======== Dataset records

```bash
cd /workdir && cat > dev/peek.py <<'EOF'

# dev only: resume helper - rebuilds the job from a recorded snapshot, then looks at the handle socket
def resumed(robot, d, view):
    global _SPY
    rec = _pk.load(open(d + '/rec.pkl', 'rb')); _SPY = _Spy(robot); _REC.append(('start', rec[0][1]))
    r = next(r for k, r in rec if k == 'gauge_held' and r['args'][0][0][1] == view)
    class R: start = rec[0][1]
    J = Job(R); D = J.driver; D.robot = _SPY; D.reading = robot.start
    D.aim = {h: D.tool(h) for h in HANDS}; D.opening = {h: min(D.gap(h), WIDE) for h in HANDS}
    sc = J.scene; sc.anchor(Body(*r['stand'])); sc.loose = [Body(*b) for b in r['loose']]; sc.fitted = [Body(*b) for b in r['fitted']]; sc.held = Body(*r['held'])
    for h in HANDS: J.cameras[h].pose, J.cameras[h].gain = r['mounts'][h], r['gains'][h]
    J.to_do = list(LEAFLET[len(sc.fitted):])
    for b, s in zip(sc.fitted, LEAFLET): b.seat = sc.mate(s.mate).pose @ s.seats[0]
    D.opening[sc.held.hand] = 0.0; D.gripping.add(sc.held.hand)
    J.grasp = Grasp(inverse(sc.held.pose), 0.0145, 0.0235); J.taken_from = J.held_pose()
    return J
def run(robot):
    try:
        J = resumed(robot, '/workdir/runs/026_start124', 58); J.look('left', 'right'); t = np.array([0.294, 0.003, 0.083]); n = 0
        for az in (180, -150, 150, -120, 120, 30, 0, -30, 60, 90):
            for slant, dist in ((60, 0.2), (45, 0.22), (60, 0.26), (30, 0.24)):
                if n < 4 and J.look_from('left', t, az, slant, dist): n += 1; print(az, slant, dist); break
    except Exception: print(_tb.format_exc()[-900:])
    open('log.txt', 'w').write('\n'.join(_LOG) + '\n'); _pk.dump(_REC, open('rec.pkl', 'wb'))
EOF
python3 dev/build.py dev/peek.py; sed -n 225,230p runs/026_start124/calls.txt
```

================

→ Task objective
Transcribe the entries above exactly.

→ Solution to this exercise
```bash
cd /workdir && cat > dev/peek.py <<'EOF'

# dev only: resume helper - rebuilds the job from a recorded snapshot, then looks at the handle socket
def resumed(robot, d, view):
    global _SPY
    rec = _pk.load(open(d + '/rec.pkl', 'rb')); _SPY = _Spy(robot); _REC.append(('start', rec[0][1]))
    r = next(r for k, r in rec if k == 'gauge_held' and r['args'][0][0][1] == view)
    class R: start = rec[0][1]
    J = Job(R); D = J.driver; D.robot = _SPY; D.reading = robot.start
    D.aim = {h: D.tool(h) for h in HANDS}; D.opening = {h: min(D.gap(h), WIDE) for h in HANDS}
    sc = J.scene; sc.anchor(Body(*r['stand'])); sc.loose = [Body(*b) for b in r['loose']]; sc.fitted = [Body(*b) for b in r['fitted']]; sc.held = Body(*r['held'])
    for h in HANDS: J.cameras[h].pose, J.cameras[h].gain = r['mounts'][h], r['gains'][h]
    J.to_do = list(LEAFLET[len(sc.fitted):])
    for b, s in zip(sc.fitted, LEAFLET): b.seat = sc.mate(s.mate).pose @ s.seats[0]
    D.opening[sc.held.hand] = 0.0; D.gripping.add(sc.held.hand)
    J.grasp = Grasp(inverse(sc.held.pose), 0.0145, 0.0235); J.taken_from = J.held_pose()
    return J
def run(robot):
    try:
        J = resumed(robot, '/workdir/runs/026_start124', 58); J.look('left', 'right'); t = np.array([0.294, 0.003, 0.083]); n = 0
        for az in (180, -150, 150, -120, 120, 30, 0, -30, 60, 90):
            for slant, dist in ((60, 0.2), (45, 0.22), (60, 0.26), (30, 0.24)):
                if n < 4 and J.look_from('left', t, az, slant, dist): n += 1; print(az, slant, dist); break
    except Exception: print(_tb.format_exc()[-900:])
    open('log.txt', 'w').write('\n'.join(_LOG) + '\n'); _pk.dump(_REC, open('rec.pkl', 'wb'))
EOF
python3 dev/build.py dev/peek.py; sed -n 225,230p runs/026_start124/calls.txt
```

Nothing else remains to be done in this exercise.